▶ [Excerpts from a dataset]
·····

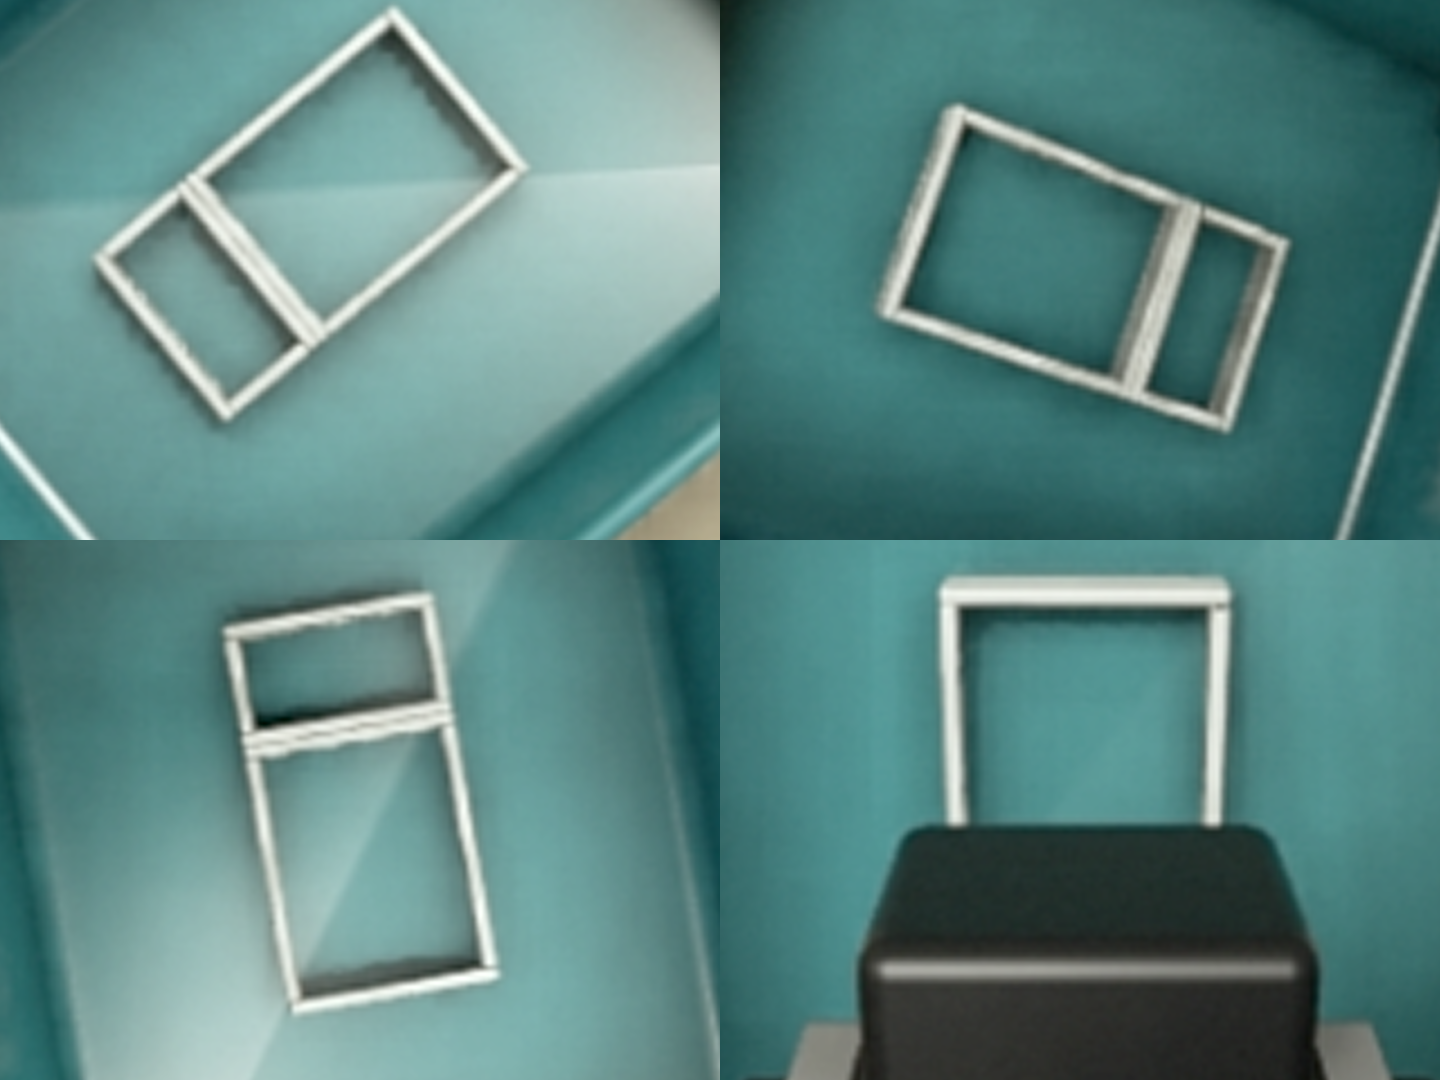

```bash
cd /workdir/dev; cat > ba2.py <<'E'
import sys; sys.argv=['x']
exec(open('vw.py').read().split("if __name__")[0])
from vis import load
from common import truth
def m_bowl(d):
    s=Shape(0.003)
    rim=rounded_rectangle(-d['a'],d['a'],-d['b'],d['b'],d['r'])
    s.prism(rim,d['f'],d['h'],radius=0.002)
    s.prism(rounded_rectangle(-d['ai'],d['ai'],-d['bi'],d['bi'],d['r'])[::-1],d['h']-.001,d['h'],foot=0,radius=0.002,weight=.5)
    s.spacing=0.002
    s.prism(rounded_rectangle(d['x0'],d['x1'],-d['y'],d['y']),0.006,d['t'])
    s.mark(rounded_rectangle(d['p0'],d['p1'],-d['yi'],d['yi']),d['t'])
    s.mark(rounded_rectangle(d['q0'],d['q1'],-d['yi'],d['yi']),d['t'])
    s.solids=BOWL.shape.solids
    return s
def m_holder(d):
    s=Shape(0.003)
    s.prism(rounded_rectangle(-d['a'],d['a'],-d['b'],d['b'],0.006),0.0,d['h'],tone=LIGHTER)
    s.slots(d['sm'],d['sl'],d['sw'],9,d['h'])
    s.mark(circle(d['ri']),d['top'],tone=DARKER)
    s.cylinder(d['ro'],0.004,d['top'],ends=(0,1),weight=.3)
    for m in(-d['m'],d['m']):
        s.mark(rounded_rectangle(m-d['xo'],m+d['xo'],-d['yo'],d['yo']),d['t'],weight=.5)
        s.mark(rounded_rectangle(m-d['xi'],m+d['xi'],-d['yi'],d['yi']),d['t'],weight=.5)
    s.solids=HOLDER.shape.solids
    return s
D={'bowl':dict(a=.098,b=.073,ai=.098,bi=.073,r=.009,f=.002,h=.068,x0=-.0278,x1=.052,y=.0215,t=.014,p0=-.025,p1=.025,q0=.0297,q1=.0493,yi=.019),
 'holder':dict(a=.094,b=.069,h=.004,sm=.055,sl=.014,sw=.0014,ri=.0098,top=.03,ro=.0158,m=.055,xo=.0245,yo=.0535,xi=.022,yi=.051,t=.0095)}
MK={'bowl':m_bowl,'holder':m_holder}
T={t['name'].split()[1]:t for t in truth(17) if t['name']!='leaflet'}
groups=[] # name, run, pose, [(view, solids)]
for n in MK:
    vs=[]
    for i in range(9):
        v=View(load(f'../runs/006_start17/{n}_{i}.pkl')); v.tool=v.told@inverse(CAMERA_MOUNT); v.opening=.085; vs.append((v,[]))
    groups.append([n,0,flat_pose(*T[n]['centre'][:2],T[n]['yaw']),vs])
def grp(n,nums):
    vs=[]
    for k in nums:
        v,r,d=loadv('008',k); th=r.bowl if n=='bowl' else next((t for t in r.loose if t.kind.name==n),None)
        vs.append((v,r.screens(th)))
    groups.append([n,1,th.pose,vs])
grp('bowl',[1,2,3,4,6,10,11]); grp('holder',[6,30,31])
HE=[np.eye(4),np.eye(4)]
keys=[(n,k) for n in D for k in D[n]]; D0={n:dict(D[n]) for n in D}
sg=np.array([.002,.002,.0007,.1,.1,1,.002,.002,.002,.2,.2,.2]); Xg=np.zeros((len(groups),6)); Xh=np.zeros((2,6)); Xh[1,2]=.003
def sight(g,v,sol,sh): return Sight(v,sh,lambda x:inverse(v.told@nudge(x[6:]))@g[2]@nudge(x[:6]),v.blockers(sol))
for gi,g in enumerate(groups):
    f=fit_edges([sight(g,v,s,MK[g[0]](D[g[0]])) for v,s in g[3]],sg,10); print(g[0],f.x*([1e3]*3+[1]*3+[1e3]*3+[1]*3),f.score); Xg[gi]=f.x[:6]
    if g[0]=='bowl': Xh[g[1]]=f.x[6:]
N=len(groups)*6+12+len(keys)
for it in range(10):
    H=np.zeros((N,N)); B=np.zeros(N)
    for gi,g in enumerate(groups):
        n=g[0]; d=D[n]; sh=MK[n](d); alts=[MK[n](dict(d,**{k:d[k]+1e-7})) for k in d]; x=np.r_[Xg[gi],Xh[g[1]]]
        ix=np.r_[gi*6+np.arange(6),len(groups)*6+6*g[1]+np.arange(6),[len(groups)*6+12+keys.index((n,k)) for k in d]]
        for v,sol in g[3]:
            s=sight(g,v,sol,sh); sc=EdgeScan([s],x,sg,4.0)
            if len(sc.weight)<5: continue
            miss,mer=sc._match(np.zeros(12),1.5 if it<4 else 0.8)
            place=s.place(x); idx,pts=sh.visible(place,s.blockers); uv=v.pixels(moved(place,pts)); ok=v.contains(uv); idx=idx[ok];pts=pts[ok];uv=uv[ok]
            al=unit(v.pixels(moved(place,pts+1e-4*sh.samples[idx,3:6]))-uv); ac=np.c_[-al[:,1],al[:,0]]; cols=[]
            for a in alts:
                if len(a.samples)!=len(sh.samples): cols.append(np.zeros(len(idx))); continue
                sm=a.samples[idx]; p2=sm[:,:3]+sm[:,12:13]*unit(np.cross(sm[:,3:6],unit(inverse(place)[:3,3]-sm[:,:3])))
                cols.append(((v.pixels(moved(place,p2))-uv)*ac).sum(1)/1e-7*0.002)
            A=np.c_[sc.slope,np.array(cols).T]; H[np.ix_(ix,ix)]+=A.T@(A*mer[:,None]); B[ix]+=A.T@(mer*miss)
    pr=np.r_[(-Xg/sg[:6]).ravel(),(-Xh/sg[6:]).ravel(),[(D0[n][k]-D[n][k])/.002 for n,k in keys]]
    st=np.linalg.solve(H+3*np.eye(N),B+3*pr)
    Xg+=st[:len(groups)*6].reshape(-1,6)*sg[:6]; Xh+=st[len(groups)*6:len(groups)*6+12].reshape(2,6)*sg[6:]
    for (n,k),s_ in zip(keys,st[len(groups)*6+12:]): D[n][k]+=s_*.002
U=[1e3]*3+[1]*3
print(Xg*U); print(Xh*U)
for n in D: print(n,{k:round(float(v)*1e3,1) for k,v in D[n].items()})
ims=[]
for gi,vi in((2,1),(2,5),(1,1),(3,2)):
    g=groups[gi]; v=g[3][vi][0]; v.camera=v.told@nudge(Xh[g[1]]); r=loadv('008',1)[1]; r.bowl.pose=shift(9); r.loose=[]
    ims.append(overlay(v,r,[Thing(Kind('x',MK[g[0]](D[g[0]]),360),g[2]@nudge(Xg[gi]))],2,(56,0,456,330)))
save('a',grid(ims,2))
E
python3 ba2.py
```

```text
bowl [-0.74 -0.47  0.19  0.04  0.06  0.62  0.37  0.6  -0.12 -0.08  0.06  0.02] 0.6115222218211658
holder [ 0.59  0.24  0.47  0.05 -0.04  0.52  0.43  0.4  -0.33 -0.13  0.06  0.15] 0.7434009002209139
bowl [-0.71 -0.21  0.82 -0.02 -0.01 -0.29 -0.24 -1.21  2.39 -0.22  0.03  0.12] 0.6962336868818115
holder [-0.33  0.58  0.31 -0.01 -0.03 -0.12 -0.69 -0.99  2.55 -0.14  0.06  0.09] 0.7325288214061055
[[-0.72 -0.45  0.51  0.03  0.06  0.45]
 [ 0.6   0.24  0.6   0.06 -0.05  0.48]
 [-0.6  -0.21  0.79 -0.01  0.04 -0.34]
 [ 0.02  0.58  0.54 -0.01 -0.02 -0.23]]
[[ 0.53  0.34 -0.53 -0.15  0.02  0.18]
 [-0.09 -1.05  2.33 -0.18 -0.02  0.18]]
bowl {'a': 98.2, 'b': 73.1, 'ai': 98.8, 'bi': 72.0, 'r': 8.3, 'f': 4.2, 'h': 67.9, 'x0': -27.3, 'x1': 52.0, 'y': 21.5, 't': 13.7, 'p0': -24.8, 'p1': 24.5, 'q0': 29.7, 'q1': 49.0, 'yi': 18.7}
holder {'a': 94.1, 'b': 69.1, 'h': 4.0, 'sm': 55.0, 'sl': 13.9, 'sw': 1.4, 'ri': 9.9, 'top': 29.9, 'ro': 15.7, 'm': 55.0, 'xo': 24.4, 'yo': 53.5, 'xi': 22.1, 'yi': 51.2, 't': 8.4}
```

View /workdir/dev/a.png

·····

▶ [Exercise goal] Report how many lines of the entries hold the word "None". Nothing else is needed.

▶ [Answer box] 2